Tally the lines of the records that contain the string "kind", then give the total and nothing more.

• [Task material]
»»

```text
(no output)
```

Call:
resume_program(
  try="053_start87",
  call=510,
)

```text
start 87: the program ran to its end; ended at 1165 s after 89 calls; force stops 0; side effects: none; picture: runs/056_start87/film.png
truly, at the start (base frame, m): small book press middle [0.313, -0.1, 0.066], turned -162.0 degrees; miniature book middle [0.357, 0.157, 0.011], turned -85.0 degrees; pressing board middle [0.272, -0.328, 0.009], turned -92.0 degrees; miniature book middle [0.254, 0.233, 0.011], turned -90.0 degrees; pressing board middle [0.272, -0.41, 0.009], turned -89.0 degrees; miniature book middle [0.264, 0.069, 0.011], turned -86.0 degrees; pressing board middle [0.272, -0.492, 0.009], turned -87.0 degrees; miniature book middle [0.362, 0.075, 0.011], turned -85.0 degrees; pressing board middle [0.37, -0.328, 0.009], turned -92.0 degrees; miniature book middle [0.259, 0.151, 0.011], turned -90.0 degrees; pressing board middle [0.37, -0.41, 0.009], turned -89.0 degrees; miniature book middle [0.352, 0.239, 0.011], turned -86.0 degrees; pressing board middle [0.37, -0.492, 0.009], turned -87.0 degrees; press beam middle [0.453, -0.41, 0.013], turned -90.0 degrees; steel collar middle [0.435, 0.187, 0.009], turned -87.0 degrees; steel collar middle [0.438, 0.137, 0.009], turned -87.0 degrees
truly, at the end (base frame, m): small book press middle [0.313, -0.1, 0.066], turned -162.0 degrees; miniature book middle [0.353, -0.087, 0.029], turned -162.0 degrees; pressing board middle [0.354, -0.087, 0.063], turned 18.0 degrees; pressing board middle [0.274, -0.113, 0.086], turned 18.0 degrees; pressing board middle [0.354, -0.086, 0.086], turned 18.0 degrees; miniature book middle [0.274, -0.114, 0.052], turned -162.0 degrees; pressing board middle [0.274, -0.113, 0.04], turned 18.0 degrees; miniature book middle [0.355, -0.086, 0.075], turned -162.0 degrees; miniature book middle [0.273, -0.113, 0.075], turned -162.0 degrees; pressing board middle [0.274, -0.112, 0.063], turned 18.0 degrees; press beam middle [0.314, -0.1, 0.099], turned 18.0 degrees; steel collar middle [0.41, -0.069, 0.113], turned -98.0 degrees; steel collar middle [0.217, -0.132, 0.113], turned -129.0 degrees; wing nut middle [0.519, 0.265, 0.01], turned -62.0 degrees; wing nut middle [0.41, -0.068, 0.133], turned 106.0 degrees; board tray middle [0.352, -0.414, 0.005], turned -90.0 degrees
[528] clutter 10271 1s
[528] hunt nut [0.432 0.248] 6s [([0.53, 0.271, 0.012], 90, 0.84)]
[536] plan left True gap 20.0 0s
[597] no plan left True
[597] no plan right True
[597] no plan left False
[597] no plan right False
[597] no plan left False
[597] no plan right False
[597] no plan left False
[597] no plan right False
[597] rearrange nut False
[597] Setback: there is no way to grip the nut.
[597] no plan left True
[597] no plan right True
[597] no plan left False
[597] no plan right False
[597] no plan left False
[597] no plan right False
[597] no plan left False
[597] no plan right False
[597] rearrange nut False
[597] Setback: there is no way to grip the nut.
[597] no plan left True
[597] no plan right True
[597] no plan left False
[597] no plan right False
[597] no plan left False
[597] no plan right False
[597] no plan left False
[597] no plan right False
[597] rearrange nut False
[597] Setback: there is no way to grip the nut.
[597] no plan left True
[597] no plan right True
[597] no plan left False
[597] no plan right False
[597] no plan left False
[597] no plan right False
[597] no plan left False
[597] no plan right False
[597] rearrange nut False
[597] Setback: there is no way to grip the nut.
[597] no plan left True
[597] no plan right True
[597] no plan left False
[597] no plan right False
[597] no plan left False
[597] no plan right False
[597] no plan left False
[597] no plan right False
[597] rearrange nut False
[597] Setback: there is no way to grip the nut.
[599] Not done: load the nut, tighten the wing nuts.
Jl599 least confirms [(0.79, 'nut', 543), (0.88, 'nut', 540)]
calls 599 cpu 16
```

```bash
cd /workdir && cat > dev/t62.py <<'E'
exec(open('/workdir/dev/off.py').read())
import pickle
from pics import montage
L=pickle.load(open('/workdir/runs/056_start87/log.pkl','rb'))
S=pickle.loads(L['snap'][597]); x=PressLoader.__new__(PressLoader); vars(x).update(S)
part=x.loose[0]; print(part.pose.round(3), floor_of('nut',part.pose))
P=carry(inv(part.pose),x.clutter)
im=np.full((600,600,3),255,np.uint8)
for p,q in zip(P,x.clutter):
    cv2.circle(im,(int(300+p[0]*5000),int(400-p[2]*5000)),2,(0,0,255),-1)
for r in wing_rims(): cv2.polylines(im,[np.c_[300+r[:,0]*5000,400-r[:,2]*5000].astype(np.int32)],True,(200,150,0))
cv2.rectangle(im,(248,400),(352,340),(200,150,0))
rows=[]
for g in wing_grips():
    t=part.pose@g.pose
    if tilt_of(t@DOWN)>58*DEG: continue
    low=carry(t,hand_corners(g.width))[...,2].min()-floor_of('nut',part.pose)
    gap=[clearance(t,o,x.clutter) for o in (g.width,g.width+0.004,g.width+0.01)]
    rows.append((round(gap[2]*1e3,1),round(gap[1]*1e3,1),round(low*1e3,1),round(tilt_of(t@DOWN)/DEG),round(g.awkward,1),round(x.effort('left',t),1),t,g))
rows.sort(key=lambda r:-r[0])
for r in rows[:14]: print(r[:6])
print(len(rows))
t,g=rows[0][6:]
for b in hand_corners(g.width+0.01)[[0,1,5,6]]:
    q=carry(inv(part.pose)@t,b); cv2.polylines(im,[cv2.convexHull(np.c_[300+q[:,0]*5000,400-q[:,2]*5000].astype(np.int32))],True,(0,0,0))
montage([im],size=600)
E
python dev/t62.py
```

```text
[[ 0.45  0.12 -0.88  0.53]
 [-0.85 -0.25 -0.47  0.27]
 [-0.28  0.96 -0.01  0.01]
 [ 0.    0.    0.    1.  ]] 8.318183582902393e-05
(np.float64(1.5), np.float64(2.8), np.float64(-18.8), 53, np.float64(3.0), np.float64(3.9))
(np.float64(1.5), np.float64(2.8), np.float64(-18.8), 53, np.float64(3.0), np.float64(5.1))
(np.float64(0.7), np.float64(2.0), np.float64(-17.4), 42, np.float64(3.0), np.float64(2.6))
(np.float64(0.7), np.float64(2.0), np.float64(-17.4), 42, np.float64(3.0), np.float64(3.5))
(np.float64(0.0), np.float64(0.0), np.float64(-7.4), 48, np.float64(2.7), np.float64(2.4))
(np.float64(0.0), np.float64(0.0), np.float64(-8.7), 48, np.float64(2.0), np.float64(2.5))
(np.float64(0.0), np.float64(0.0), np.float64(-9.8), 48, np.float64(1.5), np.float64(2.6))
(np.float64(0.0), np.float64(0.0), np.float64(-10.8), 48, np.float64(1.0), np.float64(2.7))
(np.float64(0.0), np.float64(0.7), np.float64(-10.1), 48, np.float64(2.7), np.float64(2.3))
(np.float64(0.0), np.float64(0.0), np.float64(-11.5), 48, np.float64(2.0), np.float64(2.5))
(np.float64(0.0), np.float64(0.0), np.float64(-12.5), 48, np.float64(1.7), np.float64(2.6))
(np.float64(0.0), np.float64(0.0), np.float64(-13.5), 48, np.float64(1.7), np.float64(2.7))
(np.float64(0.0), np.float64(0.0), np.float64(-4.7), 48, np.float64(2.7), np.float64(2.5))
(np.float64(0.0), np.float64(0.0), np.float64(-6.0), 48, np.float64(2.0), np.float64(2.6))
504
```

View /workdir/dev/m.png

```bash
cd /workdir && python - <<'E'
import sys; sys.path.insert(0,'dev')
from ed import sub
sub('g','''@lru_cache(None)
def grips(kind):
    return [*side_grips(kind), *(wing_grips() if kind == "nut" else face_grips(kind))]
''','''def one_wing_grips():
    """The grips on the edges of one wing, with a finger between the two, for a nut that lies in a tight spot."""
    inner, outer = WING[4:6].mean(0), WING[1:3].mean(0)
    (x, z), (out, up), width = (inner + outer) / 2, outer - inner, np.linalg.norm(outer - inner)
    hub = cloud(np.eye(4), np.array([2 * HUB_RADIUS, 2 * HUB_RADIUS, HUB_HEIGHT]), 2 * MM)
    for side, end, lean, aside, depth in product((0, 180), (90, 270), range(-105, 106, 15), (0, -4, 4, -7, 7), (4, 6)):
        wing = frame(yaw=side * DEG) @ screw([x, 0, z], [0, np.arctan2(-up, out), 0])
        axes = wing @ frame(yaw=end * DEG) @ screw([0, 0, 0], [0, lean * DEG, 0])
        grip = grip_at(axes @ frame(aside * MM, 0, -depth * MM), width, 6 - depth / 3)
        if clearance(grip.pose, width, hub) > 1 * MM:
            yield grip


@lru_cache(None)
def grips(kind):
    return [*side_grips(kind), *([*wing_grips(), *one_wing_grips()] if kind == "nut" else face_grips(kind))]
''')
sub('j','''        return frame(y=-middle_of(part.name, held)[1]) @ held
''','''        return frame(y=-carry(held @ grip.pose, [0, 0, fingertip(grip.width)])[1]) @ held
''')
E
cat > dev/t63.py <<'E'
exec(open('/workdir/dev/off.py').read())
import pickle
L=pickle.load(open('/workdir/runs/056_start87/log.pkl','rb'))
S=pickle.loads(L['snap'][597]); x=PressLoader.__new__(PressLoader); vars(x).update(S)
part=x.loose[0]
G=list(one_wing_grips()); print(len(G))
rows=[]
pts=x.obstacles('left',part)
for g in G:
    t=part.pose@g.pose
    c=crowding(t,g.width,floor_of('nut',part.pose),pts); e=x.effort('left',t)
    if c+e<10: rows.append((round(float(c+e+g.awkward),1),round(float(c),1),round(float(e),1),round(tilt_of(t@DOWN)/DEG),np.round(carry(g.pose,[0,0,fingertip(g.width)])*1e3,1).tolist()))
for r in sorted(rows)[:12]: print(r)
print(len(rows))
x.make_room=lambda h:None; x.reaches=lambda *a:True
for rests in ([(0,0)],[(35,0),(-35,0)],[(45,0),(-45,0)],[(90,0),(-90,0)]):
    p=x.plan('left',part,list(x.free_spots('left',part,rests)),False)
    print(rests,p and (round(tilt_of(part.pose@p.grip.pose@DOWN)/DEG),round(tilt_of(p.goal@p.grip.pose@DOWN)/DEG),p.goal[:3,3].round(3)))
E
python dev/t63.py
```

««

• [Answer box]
4